Abu Zubayda’s eyeball may have gone missing at the CIA black chamber in Poland. We don’t know and probably won’t, which says a lot about something. What’s nuts about that whole situation is that Abu Zubayda isn’t saying, either, because he’s still where the CIA can get at him and they’re never going to let him walk free with the experiences he has had. If they could, they’d erase him like they did the tapes of him being tortured. You know, the traditional form of memory erasure that comes in size 9mm kurtz.
Gina Haspel’s support for CIA director was fairly bipartisan. Joe Biden, naturally, followed Obama’s lead and, you know, we tortured some folks and that’s not what we are, but we have to move forward not back blah blah blah.
StonedRanger says
My first trip was in 1969 and I was 14. The acid was some mickey mouse imprint blotter acid.

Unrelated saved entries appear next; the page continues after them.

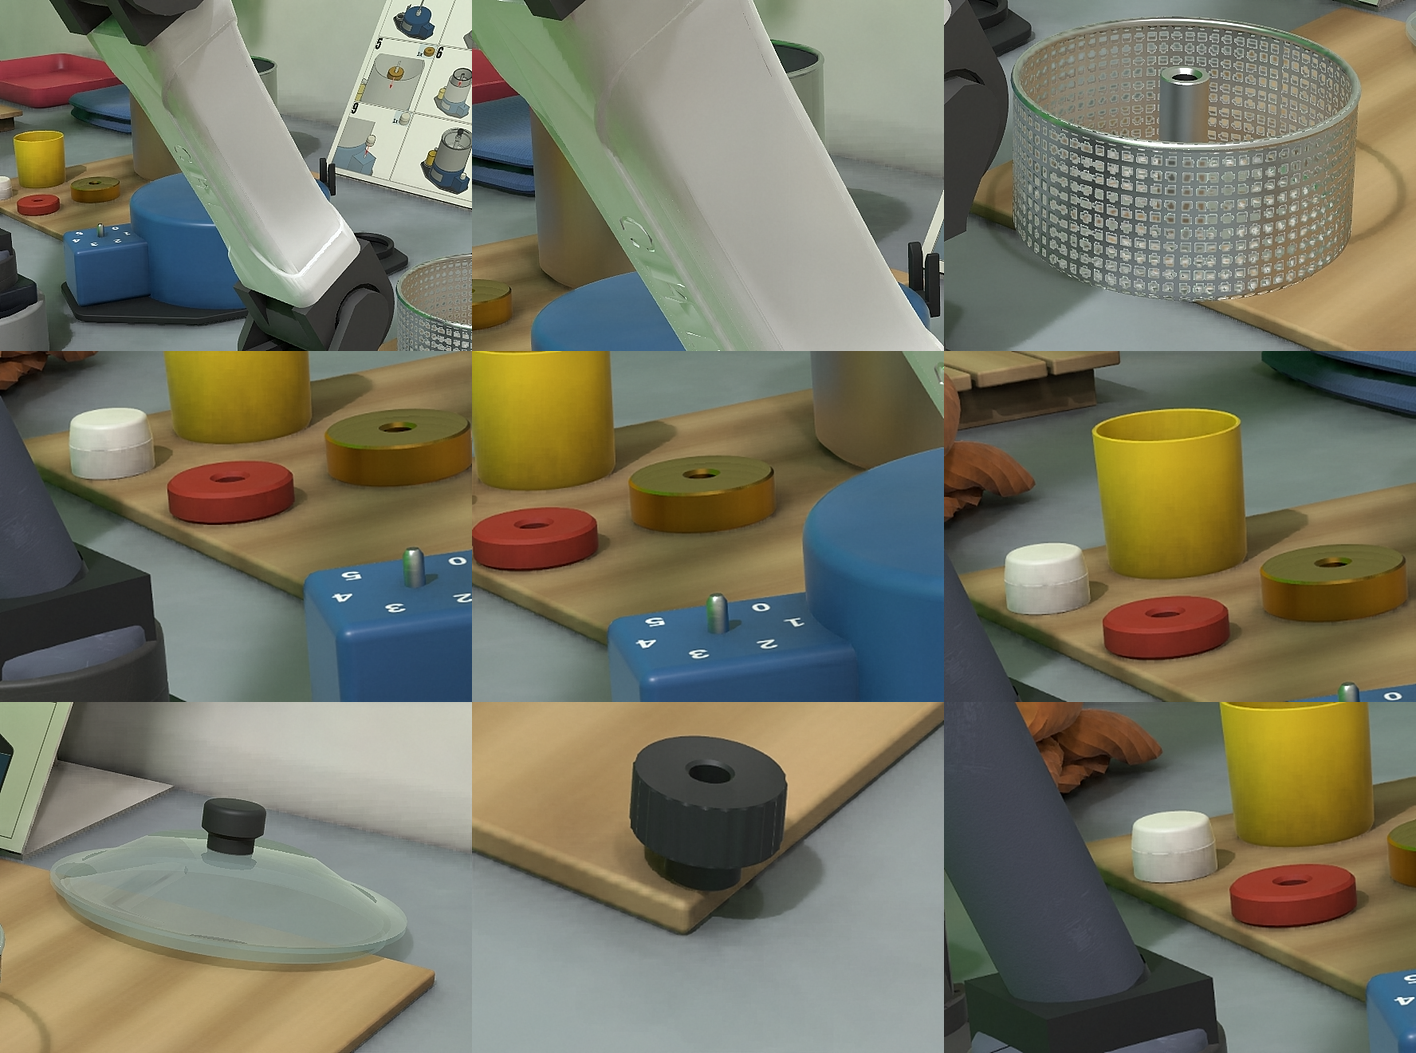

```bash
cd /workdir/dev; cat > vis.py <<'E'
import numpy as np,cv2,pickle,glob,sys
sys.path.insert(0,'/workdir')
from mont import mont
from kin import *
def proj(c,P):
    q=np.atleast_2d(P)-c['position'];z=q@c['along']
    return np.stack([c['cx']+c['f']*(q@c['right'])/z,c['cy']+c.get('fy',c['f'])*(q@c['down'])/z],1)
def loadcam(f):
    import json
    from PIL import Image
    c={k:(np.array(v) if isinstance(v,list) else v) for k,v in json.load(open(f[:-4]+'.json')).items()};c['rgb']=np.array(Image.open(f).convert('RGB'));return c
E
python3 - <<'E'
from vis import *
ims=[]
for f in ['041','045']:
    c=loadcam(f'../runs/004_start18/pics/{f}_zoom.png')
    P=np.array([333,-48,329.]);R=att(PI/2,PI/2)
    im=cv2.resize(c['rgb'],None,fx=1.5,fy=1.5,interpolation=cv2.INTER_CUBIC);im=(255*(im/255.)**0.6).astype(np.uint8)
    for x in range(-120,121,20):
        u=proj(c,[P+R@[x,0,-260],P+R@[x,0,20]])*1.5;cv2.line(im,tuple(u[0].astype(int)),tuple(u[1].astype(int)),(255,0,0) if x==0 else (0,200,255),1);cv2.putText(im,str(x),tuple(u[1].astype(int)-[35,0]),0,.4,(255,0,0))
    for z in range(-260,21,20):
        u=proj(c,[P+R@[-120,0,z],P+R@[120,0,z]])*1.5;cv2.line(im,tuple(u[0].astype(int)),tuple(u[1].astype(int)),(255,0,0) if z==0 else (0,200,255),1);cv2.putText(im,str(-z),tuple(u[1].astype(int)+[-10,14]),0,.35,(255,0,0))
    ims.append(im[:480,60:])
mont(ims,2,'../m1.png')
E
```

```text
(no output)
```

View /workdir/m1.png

I lived very near Reed College and in the spring they have a celebration that includes a giant open pit barbeque. They had a DJ named Dr. Demento. Talk about surreal. I have done acid or mescaline over 500 times since then, the last time in 1980. No flashbacks from it, but plenty of good memories.
Reginald Selkirk says
Here’s a bad trip:
Vegemite Pizza
dangerousbeans says
a true American would use .45
i have mild PTSD flackbacks. that does sound like what they are describing, but drug induced PTSD seems perfectly reasonable to me.